Nachdem ich jetzt 10 Monate mit und in der indischen Kultur gelebt habe,die ich trotzdem sehr schätze und auch immer wieder bewundere, haben sich mittlerweile viele kleine Hürden angestaut die diesen Post hervorbringen. 

Ich persönlich mag es nicht, wie sich dieses Bild in die Köpfe gepflanzt hat und vor allem wie manche Touristen diesen Status genießen und somit auch noch bestätigen. 

Ich hoffe wirklich sehr durch das Leben mit den Menschen hier, zumindest ein paar Menschen zu zeigen, dass weiß zu sein nicht bedeutet reich zu sein, dass wir kein höheres Volk sind, das Europa nicht der Himmel ist und Indien die Hölle (so klingen die Erwartungen und teilweise auch Erfahrungen der Inder). 

Mir wurde in den letzten Monaten bewusst, dass wir auch durch unser Handeln oder nicht Handeln, Menschen unterrichten. Dass wir das Bild das sie von uns  haben beeinflussen können, ihre Einstellung uns gegebüber ändern und im Endeffekt sogar ihr Handeln uns gegenüber bestimmen können. 

Es ist vor allem faszinierend wie wir somit auch Wege ebnen oder eben Hügel bauen können für die Menschen nach uns. Für Menschen nach uns,die ein Land erkunden wollen, von ihm Lernen wollen, MIT den Menschen leben wollen. 

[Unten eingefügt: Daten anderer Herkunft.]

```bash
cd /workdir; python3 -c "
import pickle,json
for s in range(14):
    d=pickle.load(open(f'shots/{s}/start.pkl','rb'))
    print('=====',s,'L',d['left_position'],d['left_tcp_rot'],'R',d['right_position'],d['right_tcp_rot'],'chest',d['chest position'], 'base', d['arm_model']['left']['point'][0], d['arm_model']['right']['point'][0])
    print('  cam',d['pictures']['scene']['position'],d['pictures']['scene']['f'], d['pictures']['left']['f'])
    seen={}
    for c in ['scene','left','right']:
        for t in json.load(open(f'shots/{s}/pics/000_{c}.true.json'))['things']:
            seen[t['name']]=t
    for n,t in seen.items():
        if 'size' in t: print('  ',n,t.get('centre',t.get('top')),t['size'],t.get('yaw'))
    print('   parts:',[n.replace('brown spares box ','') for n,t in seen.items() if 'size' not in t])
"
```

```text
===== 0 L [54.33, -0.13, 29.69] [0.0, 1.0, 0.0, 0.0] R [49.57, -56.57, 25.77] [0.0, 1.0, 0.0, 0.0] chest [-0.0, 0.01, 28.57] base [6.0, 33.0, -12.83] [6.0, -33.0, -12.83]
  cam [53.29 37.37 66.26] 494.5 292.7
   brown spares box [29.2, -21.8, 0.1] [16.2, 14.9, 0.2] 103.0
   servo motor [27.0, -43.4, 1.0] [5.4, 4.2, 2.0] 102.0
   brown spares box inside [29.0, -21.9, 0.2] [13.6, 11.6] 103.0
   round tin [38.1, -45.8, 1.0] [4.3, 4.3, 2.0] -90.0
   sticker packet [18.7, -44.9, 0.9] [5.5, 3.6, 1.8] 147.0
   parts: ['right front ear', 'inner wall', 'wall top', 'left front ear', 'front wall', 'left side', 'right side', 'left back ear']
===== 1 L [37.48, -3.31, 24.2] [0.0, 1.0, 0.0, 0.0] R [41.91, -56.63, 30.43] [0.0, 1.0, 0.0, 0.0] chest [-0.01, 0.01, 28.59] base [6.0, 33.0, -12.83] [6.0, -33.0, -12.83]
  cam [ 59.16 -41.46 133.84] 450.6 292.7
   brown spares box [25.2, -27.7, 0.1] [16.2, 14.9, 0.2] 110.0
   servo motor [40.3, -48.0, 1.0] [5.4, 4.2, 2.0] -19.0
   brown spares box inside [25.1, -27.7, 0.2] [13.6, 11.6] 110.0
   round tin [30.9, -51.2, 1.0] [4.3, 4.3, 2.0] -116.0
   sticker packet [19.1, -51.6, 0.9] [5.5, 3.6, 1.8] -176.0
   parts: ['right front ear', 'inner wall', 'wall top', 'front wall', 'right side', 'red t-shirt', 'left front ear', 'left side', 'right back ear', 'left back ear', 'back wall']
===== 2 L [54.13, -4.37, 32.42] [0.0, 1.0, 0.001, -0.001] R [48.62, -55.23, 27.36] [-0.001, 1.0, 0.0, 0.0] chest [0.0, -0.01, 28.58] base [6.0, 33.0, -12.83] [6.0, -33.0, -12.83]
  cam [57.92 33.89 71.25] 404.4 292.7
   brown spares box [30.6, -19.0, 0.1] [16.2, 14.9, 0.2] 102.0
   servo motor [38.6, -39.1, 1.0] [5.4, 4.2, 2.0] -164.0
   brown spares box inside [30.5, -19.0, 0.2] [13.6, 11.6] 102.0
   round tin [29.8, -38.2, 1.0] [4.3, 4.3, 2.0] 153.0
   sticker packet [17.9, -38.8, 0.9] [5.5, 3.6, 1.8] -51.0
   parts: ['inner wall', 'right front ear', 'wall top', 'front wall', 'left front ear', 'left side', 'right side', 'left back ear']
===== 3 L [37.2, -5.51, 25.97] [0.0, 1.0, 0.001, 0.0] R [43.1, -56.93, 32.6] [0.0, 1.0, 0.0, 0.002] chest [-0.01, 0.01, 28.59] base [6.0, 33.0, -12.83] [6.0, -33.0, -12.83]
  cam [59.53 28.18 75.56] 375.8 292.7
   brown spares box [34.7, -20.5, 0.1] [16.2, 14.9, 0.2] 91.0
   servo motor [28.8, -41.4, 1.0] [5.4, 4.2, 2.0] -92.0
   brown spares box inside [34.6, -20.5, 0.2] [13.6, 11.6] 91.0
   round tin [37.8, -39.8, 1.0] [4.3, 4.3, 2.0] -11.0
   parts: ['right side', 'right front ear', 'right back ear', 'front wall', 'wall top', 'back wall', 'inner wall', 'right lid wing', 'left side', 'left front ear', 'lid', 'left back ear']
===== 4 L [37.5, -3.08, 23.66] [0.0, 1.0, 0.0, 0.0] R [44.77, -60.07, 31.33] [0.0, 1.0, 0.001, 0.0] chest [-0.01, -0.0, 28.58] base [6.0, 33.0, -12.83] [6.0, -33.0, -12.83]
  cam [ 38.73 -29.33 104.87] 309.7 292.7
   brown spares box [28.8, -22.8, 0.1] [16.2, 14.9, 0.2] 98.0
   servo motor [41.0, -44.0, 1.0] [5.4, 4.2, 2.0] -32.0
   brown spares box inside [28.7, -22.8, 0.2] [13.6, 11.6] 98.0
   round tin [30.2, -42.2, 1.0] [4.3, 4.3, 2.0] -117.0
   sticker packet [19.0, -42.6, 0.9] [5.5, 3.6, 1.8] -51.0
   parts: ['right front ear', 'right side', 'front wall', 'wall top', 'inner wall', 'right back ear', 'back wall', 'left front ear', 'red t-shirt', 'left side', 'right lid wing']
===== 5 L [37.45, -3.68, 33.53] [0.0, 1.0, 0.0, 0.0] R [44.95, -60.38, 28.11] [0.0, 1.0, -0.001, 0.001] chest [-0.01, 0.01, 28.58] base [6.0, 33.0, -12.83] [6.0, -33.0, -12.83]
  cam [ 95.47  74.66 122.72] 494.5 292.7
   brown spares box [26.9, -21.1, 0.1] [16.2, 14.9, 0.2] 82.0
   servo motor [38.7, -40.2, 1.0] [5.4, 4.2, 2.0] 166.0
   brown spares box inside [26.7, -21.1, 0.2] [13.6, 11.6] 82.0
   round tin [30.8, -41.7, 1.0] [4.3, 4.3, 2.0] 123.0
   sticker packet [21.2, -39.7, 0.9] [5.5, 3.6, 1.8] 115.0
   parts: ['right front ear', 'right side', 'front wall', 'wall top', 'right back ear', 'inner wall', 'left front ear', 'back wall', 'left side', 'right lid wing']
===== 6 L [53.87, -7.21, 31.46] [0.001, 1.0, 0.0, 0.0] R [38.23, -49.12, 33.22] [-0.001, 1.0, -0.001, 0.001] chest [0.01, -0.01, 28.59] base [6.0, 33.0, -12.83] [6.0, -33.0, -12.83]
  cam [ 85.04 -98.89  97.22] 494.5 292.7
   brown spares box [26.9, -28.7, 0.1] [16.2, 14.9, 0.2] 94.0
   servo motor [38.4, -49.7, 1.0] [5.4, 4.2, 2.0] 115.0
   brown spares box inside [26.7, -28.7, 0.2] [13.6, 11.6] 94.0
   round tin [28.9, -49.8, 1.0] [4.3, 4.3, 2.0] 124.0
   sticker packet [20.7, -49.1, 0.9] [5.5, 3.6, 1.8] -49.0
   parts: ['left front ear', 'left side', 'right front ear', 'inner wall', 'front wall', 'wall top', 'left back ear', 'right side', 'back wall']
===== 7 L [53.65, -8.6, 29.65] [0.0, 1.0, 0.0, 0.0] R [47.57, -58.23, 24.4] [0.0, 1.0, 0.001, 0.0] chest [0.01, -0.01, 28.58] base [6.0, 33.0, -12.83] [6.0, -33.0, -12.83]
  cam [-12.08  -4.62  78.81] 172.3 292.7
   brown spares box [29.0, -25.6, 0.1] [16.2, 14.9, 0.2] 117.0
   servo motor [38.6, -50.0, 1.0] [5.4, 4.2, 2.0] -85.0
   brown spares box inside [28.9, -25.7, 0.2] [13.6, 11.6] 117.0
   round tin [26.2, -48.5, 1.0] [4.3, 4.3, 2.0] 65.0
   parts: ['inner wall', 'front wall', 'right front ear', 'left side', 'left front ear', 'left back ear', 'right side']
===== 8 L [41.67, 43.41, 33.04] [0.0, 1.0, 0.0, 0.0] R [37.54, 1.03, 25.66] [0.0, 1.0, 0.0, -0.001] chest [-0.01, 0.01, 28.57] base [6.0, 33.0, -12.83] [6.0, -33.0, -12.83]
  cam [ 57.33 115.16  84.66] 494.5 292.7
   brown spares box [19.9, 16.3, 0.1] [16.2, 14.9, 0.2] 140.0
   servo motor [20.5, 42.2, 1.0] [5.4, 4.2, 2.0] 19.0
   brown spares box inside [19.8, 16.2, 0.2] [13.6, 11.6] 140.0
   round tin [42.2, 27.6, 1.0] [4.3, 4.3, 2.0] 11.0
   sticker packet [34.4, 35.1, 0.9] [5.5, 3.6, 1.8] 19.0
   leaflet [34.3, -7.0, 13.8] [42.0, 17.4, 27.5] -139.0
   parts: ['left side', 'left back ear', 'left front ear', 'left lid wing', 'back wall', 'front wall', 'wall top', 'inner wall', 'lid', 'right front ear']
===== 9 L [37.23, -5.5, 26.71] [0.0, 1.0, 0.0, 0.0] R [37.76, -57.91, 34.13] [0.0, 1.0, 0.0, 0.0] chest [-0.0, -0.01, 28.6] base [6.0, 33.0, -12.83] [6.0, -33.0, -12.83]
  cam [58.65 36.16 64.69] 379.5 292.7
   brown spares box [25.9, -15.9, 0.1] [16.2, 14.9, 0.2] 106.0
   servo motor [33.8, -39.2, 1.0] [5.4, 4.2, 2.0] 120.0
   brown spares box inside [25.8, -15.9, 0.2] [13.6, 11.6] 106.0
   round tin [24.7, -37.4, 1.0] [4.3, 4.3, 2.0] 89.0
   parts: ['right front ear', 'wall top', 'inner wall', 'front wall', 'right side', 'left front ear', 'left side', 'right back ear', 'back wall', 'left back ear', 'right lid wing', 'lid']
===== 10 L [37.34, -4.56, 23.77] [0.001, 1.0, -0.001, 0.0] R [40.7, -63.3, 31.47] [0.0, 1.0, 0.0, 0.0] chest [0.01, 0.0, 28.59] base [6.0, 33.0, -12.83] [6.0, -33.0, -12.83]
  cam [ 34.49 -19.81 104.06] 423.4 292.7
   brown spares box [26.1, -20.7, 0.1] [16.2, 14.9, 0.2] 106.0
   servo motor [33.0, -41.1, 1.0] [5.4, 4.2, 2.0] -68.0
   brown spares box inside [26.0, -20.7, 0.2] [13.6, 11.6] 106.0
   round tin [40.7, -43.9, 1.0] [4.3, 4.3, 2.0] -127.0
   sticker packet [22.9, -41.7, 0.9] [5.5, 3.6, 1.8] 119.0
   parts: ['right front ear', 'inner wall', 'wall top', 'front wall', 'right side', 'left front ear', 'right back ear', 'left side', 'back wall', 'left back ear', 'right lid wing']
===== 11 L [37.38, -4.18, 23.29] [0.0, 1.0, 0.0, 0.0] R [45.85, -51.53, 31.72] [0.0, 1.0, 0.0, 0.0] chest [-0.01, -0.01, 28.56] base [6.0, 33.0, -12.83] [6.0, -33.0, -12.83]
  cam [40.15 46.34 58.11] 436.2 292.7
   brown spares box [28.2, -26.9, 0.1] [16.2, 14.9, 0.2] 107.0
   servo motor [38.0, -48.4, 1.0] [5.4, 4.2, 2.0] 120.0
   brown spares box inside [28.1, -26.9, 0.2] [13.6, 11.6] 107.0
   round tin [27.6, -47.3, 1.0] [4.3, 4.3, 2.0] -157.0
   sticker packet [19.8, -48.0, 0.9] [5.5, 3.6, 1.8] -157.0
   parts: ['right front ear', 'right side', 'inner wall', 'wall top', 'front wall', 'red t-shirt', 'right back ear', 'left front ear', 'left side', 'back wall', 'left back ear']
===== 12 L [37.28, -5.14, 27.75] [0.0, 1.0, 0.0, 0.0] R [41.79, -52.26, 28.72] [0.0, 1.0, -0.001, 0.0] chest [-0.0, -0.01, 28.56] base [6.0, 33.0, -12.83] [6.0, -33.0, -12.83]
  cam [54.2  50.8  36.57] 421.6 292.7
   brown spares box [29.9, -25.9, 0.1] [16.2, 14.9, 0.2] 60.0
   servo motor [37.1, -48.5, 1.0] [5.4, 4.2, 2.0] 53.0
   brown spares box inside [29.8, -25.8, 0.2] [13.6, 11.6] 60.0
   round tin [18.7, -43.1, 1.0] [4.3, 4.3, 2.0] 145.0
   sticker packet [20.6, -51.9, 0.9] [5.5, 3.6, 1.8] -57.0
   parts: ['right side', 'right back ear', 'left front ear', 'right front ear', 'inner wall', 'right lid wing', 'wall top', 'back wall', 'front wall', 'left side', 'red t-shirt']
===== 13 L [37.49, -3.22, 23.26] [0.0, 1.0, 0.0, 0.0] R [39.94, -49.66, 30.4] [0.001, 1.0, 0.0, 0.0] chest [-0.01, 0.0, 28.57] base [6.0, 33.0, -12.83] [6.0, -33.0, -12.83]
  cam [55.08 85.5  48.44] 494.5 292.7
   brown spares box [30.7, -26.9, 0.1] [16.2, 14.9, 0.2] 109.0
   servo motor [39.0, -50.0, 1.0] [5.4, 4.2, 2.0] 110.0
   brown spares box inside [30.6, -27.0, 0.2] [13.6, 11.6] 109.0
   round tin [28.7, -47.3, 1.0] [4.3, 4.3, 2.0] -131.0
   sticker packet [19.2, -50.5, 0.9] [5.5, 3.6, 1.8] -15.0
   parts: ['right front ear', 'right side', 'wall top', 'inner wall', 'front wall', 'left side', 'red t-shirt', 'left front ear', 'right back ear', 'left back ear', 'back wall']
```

Es macht sehr wohl einen Unterschied ob wir das Bild des weißen, angeblich besseren Menschen annehmen und bestätigen oder ob wir es ablehnen und auf einer Ebene mit den Menschen reden, in deren Land wir zu Gast sind.

Ich weiß, dass das seine Zeit dauert (ganz egal ob mit oder ohne Holzbrett 😉 )aber bin sehr froh, das hier gelernt zu haben. 

Und hoffe und wünsche dieses Bewusstsein allen anderen Touristen ebenso.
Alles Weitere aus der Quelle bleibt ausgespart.